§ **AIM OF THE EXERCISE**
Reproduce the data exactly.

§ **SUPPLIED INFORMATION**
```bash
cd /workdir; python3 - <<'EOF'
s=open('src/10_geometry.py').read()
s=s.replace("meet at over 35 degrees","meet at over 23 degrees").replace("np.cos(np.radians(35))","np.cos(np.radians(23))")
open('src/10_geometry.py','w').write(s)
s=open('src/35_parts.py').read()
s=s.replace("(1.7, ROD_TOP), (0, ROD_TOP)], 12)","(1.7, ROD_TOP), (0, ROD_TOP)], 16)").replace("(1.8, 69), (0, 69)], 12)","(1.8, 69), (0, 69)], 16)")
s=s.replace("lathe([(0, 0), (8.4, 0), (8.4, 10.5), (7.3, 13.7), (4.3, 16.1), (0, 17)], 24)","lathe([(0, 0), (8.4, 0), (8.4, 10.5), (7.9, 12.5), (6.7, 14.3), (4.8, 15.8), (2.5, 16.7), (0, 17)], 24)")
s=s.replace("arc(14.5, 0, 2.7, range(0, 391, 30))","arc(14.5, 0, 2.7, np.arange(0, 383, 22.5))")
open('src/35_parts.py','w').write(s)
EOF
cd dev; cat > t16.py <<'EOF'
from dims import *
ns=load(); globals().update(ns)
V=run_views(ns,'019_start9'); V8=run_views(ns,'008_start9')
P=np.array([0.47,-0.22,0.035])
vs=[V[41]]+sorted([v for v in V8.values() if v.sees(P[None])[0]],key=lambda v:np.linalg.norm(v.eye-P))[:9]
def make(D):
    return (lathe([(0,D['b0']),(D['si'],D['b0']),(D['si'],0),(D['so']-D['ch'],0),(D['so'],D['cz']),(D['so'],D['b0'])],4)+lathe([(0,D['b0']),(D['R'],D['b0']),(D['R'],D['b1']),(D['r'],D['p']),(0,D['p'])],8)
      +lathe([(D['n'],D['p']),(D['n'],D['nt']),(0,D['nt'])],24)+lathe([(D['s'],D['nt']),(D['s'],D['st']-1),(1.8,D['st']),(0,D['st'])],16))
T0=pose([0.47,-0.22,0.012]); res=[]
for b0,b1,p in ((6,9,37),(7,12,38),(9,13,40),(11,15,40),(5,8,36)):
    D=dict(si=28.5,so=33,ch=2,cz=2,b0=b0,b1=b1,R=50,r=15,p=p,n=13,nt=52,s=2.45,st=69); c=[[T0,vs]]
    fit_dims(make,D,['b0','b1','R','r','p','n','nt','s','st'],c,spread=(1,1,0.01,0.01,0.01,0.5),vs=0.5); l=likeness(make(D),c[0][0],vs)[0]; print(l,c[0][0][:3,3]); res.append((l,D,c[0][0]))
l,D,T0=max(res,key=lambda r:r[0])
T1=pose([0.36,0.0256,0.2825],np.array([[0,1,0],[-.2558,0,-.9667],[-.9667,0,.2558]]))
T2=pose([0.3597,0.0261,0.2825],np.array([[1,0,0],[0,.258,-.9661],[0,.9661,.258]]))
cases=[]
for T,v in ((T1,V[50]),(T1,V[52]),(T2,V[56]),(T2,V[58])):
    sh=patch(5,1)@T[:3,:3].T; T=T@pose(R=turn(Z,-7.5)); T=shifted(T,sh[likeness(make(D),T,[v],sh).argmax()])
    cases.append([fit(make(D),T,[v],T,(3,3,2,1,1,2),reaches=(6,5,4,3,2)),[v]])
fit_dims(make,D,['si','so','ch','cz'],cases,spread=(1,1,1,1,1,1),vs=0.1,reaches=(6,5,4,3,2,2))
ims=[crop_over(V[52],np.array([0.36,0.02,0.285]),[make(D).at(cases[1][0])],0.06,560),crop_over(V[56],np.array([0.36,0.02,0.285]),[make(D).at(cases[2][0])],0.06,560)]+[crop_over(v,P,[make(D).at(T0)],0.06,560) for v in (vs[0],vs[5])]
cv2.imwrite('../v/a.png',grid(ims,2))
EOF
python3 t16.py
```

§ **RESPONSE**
```bash
cd /workdir; python3 - <<'EOF'
s=open('src/10_geometry.py').read()
s=s.replace("meet at over 35 degrees","meet at over 23 degrees").replace("np.cos(np.radians(35))","np.cos(np.radians(23))")
open('src/10_geometry.py','w').write(s)
s=open('src/35_parts.py').read()
s=s.replace("(1.7, ROD_TOP), (0, ROD_TOP)], 12)","(1.7, ROD_TOP), (0, ROD_TOP)], 16)").replace("(1.8, 69), (0, 69)], 12)","(1.8, 69), (0, 69)], 16)")
s=s.replace("lathe([(0, 0), (8.4, 0), (8.4, 10.5), (7.3, 13.7), (4.3, 16.1), (0, 17)], 24)","lathe([(0, 0), (8.4, 0), (8.4, 10.5), (7.9, 12.5), (6.7, 14.3), (4.8, 15.8), (2.5, 16.7), (0, 17)], 24)")
s=s.replace("arc(14.5, 0, 2.7, range(0, 391, 30))","arc(14.5, 0, 2.7, np.arange(0, 383, 22.5))")
open('src/35_parts.py','w').write(s)
EOF
cd dev; cat > t16.py <<'EOF'
from dims import *
ns=load(); globals().update(ns)
V=run_views(ns,'019_start9'); V8=run_views(ns,'008_start9')
P=np.array([0.47,-0.22,0.035])
vs=[V[41]]+sorted([v for v in V8.values() if v.sees(P[None])[0]],key=lambda v:np.linalg.norm(v.eye-P))[:9]
def make(D):
    return (lathe([(0,D['b0']),(D['si'],D['b0']),(D['si'],0),(D['so']-D['ch'],0),(D['so'],D['cz']),(D['so'],D['b0'])],4)+lathe([(0,D['b0']),(D['R'],D['b0']),(D['R'],D['b1']),(D['r'],D['p']),(0,D['p'])],8)
      +lathe([(D['n'],D['p']),(D['n'],D['nt']),(0,D['nt'])],24)+lathe([(D['s'],D['nt']),(D['s'],D['st']-1),(1.8,D['st']),(0,D['st'])],16))
T0=pose([0.47,-0.22,0.012]); res=[]
for b0,b1,p in ((6,9,37),(7,12,38),(9,13,40),(11,15,40),(5,8,36)):
    D=dict(si=28.5,so=33,ch=2,cz=2,b0=b0,b1=b1,R=50,r=15,p=p,n=13,nt=52,s=2.45,st=69); c=[[T0,vs]]
    fit_dims(make,D,['b0','b1','R','r','p','n','nt','s','st'],c,spread=(1,1,0.01,0.01,0.01,0.5),vs=0.5); l=likeness(make(D),c[0][0],vs)[0]; print(l,c[0][0][:3,3]); res.append((l,D,c[0][0]))
l,D,T0=max(res,key=lambda r:r[0])
T1=pose([0.36,0.0256,0.2825],np.array([[0,1,0],[-.2558,0,-.9667],[-.9667,0,.2558]]))
T2=pose([0.3597,0.0261,0.2825],np.array([[1,0,0],[0,.258,-.9661],[0,.9661,.258]]))
cases=[]
for T,v in ((T1,V[50]),(T1,V[52]),(T2,V[56]),(T2,V[58])):
    sh=patch(5,1)@T[:3,:3].T; T=T@pose(R=turn(Z,-7.5)); T=shifted(T,sh[likeness(make(D),T,[v],sh).argmax()])
    cases.append([fit(make(D),T,[v],T,(3,3,2,1,1,2),reaches=(6,5,4,3,2)),[v]])
fit_dims(make,D,['si','so','ch','cz'],cases,spread=(1,1,1,1,1,1),vs=0.1,reaches=(6,5,4,3,2,2))
ims=[crop_over(V[52],np.array([0.36,0.02,0.285]),[make(D).at(cases[1][0])],0.06,560),crop_over(V[56],np.array([0.36,0.02,0.285]),[make(D).at(cases[2][0])],0.06,560)]+[crop_over(v,P,[make(D).at(T0)],0.06,560) for v in (vs[0],vs[5])]
cv2.imwrite('../v/a.png',grid(ims,2))
EOF
python3 t16.py
```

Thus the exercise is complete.